- Theatrical release poster
- Directed by: Kief Davidson; Daniel Junge;
- Written by: Davis Coombe; Kief Davidson; Daniel Junge;
- Produced by: Chris Brown; Daniel Junge; Brendan Kiernan; Justin Moore-Lewy; Gustavo Gelmini;
- Narrated by: Jason Bateman
- Cinematography: Luke Geissbühler; Robert Muratore;
- Edited by: Davis Coombe; Tiffany Hauck; Chad Herschberger; Marc Jakubowicz; Inbal B. Lessner; Darrin Roberts;
- Music by: John Jennings Boyd
- Production companies: Global Emerging Markets; HeLo; The Lego Group;
- Distributed by: RADiUS-TWC
- Release dates: April 20, 2014 (Tribeca); July 31, 2015 (U.S.);
- Running time: 93 minutes
- Countries: Denmark; United States;
- Language: English
- Budget: $1 million
- Box office: $101,531

= A Lego Brickumentary =

A Lego Brickumentary (also known as Beyond the Brick: A Lego Brickumentary) is a 2014 documentary film directed by Kief Davidson and Daniel Junge, focused on the Danish construction toy Lego. The film was released on July 31, 2015. The film received mixed reviews from critics, who praised its appeal but criticized the promotional tone of the film. It grossed over $100,000 against a production budget of $1 million, although it fared better in home media sales.

==Synopsis==
A Lego Brickumentary offers a look at the global appeal of Lego toys.

==Cast==
- Jason Bateman as narrator
- Jamie Berard as himself
- Alice Finch as herself
- Bret Harris as himself
- G.W. Krauss as himself
- Dan Legoff as himself
- Nathan Sawaya as himself
- Brian Whitaker as himself
- Iain Clifford Heath as himself
- Ed Sheeran as himself
- Trey Parker as himself
- Dwight Howard as himself
- David Pagano as himself
- Phil Lord as Writer/Director/Himself
- Christopher Miller as Writer/Director/Himself

== Release ==
The film had its premiere at the 2014 Tribeca Film Festival on April 20, and was released in theaters on July 31, 2015.

==Reception==

=== Commercial performance ===
The film grossed $101,531 in theaters against a production budget of $1 million, in addition to $427,757 in domestic DVD sales.
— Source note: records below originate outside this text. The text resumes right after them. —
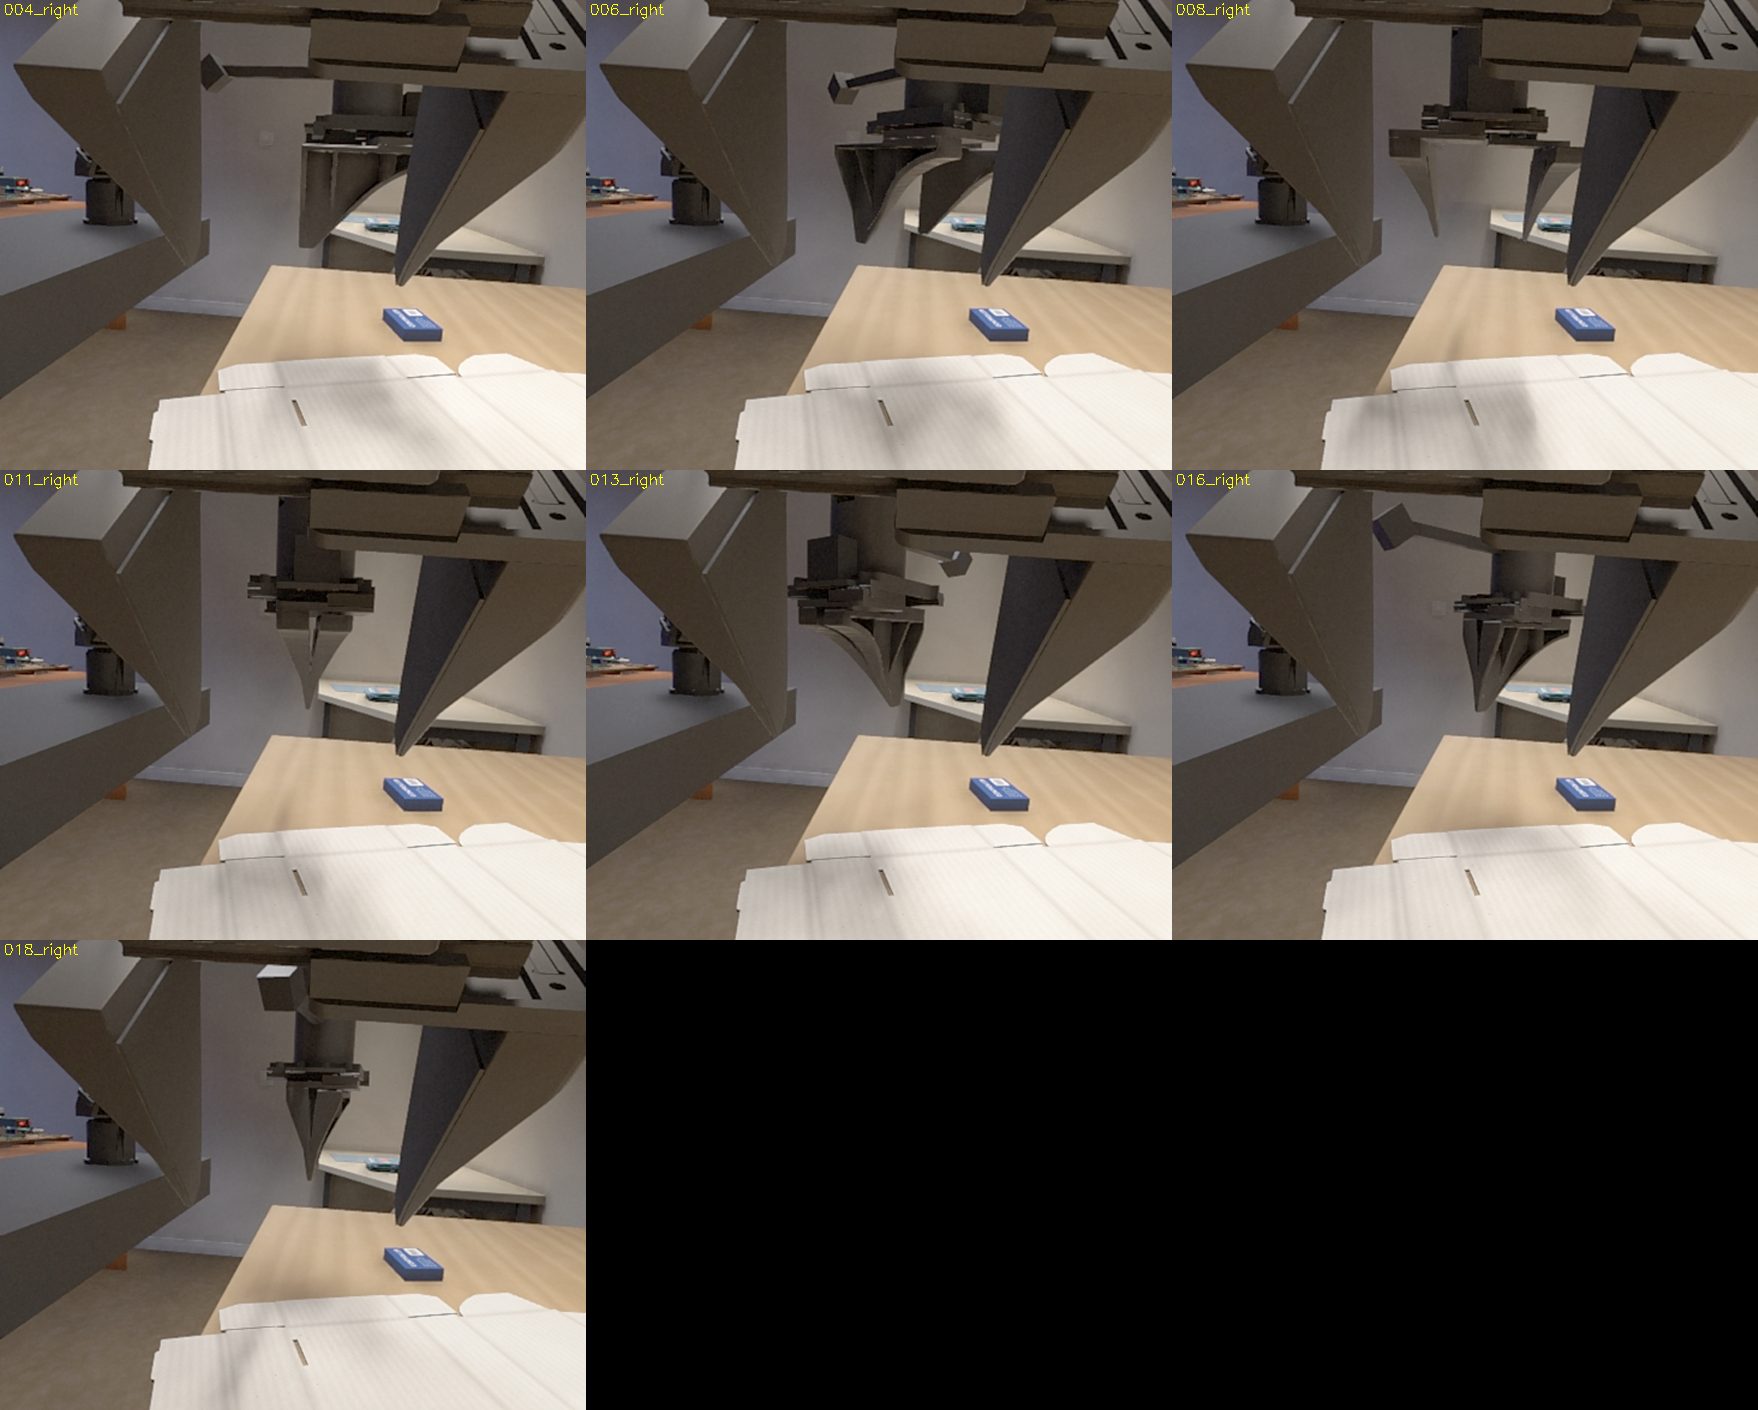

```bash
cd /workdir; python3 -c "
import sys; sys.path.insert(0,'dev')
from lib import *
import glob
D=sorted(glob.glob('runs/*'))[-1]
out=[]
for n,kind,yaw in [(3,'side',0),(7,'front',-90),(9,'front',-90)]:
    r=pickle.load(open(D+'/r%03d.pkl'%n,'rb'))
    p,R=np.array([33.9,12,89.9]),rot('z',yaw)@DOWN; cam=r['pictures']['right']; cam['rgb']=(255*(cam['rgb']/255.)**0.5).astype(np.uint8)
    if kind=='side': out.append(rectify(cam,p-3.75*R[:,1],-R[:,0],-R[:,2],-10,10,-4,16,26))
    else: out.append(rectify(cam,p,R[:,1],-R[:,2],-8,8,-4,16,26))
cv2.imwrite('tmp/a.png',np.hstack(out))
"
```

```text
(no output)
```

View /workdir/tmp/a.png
=== Critical reception ===
The film received mixed reviews from critics. Review aggregator website Rotten Tomatoes reports a 55% rating based on 49 reviews, with an average score of 5.41/10. The website's critics consensus reads: "A LEGO Brickumentary offers a cheerful overview of the popular toy that should satisfy diehard enthusiasts, but its aggressively promotional tone may turn off LEGO agnostics." On Metacritic, the film has a 51 out of 100 rating based on 19 critics, indicating "mixed or average" reviews.

Peter Sobczynski of RogerEbert.com gave the film two-and-a-half stars out of five. Peter Debruge of Variety writes that the film feels like a "glorified DVD extra" for The Lego Movie. Spectrum Culture wrote that "Brickumentary is both interesting and informative as well as being fun. There may be no “other side” to this documentary, but it does, indeed, give great depth to the toy, its inception and evolution. It also manages, quite successfully, to never, ever be boring." Jordan Hoffman of the New York Daily News gave the film one out of five stars, noting "As a movie, it can be as annoying as stepping on a stray LEGO brick with your socks off."